The Irvine, Calif.-based company reported a net loss of $27.1 million or -$1.50 per share on sales of $36.24 million for the three months ended June 30, 2019, for a loss of 13.6% on sales that fell by 19% compared with Q2 2019.
Adjusted to exclude one-time items, earnings per share were –$0.37, 43¢ ahead of The Street, where analysts were looking for sales of $36.09 million.
“We are pleased with our second-quarter results, as stronger execution led to a sequential improvement in revenue,” said CEO John Onopchenko in a news release. “Our culture of accountability is yielding tangible results, and our team continues to steadily leverage a growing body of clinical evidence to rebuild credibility in the marketplace. We are excited about the progress we made during the first half of the year against both our near- and long-term targets, providing us confidence in our full-year outlook. We will remain focused on execution as we continue to take meaningful and necessary steps to position the Company for sustainable long-term success.”
EU notifying body GMED reinstated the CE Mark for Endologix’s Nellix stent graft system in June, following a suspension in January triggered by a halt to unrestricted sales of the stent grafts and a voluntary recall of all existing inventory. Nellix was designed for treating abdominal aortic aneurysms.
Nellix is only approved as an investigational device in the United States. The company’s Ovation Alto system is only approved as an investigational device and is not currently approved in any market.
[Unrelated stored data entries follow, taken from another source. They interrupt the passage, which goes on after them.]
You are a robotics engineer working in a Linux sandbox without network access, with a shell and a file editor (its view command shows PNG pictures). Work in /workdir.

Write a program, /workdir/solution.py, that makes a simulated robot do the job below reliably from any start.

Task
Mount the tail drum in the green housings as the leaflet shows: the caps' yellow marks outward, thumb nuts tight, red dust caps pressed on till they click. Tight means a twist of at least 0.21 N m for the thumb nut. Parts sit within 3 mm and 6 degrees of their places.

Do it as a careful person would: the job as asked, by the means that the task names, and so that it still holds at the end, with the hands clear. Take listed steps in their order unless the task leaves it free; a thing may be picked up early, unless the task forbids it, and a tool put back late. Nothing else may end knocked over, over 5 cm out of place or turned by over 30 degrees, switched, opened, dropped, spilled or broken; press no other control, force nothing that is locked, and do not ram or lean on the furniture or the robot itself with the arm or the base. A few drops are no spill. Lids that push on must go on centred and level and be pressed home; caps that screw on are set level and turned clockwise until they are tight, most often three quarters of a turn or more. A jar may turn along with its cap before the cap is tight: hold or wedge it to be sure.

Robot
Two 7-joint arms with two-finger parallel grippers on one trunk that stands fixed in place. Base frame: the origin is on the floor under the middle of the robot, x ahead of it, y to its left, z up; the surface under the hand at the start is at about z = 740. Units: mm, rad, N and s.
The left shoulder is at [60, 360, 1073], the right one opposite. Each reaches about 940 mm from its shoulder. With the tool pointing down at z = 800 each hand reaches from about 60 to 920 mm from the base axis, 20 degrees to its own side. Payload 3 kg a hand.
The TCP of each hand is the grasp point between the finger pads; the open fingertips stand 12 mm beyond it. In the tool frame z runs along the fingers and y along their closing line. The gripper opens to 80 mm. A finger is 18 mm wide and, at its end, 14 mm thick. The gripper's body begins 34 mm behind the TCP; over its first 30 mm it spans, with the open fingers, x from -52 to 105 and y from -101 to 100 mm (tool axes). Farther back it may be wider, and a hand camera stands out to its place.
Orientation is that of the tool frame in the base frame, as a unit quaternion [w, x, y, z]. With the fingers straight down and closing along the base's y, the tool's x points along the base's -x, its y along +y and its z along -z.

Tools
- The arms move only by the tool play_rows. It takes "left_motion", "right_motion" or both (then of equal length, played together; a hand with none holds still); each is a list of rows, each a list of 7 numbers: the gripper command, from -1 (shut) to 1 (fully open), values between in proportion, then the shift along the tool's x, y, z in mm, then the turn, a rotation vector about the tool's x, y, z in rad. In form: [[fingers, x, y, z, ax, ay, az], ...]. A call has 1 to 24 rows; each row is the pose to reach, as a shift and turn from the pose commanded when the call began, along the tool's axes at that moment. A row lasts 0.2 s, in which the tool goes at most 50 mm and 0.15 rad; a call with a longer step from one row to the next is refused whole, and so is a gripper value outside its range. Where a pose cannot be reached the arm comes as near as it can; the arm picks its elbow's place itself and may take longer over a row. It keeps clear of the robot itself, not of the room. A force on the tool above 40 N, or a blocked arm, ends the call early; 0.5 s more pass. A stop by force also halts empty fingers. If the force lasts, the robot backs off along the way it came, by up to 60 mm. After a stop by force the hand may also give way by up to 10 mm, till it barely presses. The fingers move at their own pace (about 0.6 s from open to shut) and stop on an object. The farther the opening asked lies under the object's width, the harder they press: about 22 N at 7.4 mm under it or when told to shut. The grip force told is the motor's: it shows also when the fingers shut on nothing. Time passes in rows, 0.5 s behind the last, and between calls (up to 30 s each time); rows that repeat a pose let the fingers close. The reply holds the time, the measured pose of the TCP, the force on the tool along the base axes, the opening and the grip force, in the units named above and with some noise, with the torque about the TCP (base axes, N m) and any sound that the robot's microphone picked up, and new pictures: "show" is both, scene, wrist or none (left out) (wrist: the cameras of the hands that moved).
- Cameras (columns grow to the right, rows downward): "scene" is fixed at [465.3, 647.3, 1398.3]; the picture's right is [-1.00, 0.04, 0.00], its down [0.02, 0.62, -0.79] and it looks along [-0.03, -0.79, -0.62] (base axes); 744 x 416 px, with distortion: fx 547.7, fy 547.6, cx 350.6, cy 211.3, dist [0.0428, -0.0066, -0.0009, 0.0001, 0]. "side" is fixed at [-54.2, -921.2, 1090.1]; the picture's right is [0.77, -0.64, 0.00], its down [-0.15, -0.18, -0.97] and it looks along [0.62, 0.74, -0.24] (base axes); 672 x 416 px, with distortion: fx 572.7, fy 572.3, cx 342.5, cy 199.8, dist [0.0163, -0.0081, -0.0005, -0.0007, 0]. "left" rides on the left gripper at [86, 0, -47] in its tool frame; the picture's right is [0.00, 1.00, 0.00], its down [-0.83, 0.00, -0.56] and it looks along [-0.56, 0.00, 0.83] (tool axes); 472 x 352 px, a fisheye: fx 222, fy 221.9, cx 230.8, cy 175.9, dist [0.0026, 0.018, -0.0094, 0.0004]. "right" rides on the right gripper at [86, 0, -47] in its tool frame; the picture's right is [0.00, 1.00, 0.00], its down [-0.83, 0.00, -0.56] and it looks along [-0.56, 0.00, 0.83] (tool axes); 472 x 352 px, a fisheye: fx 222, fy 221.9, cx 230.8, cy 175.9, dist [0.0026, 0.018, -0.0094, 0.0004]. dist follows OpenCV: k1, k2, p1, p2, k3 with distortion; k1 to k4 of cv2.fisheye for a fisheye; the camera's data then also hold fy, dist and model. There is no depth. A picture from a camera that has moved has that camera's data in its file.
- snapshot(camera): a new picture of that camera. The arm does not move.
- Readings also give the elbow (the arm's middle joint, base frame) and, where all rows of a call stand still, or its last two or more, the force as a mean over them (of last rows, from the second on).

In other news, the FDA yesterday gave Endologix an IDE exemption approval to begin a pivotal study on its Nellix Chimney endovascular aneurysm sealing device (ChEVAS) system. CheVAS was designed to combine the Nellix 3.5 endograft with parallel visceral stents to enable treatment of patients with juxta-renal, para-renal, and suprarenal abdominal aortic aneurysm.
“China is one of the largest and fastest-growing EVAR markets in the world, representing an exciting market opportunity for Endologix,” Onopchenko said in a separate news release. We look forward to building our brand in this important market by leveraging the Boston Scientific team’s extensive experience introducing new products for patients suffering from vascular disease.”
Endologix reaffirmed its previously issued annual guidance and continues to expect 2019 sales of at least $140 million. The company anticipates Q3 2019 sales of $35 million to $37 million and continues to expect full-year operating expenses of $130 million to $140 million.
The current consensus EPS estimate is -$0.72 on $34.31 million in sales for the Q3 2019 coming quarter and -$3.23 on $142.24 million in sales for the current fiscal year, according to a report by Zacks.